Nature’s Silent SOS: The Unseen Threat of Festive Lights

Samin Emrani
2 min readNov 17, 2023


Photo Credit: decodingbiosphere

Light pollution happens when there’s too much artificial light at night, and it’s a bigger issue than we might realize. Take holidays like Christmas or New Year, for instance — all those twinkling lights might look nice, but they add to this problem.

Why does it matter? Well, it messes with nature and our health. Animals that usually do their thing at night, like hunting or finding mates, get thrown off by the extra light. Imagine trying to sleep with a flashlight in your face — not fun, right? It’s the same for animals.

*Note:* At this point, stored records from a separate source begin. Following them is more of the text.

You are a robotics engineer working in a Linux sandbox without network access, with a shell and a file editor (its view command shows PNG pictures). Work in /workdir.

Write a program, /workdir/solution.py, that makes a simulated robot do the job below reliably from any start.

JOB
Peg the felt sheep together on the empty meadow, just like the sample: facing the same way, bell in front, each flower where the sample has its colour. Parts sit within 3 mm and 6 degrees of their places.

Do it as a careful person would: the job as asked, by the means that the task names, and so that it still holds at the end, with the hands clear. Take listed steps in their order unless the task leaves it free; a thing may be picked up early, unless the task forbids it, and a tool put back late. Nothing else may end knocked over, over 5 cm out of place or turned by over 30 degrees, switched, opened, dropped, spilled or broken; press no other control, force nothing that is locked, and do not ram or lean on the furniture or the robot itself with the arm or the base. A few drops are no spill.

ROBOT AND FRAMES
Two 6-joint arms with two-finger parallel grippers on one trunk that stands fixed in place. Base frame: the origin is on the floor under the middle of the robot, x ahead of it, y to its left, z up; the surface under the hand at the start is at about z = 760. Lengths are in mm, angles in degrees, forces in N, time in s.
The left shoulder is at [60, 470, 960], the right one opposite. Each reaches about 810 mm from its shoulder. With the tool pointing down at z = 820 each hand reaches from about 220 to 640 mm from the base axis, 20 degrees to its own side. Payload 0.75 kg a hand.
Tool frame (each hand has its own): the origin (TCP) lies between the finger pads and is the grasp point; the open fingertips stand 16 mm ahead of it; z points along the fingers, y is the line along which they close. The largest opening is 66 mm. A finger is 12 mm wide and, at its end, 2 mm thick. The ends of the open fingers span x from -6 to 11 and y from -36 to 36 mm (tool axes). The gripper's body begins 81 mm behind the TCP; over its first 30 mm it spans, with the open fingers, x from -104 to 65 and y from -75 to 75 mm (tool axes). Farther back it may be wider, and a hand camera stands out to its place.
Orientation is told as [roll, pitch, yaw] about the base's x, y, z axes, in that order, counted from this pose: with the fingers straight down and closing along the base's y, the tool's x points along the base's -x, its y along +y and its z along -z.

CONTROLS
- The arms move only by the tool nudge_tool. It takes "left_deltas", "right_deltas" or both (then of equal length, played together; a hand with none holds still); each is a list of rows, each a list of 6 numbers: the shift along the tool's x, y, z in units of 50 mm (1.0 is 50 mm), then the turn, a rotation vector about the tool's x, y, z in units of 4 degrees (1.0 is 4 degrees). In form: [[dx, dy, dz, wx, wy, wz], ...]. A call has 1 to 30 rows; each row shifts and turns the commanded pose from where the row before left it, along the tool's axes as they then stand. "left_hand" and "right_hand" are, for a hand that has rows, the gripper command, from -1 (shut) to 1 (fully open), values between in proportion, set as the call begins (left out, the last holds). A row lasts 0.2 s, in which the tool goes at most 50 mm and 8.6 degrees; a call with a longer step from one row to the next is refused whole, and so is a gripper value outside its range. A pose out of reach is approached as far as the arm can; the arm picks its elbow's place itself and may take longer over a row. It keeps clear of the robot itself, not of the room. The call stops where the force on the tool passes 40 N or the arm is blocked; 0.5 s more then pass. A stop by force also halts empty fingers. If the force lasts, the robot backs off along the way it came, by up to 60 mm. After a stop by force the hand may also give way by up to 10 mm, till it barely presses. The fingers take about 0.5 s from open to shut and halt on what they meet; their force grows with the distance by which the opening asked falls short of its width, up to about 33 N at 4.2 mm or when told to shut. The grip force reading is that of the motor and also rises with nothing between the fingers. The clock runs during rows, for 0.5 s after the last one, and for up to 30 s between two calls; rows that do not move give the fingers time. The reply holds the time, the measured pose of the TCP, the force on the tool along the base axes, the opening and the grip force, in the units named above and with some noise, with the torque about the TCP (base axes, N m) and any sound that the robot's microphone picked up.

For us humans, too much light at night messes with our sleep and can lead to health issues like trouble sleeping, moodiness, or even serious stuff like diabetes and cancer. Plus, it’s not good for the environment — wasted energy and all.

So, why does light pollution happen? We use more light than we need, and a lot of it goes where it shouldn’t — up in the sky, causing that glow over cities. What can we do about it? Use lights that don’t shine everywhere, like those shielded fixtures. And maybe don’t go overboard with too many decorations. Also, let’s be aware of the impact and not go crazy with the lights.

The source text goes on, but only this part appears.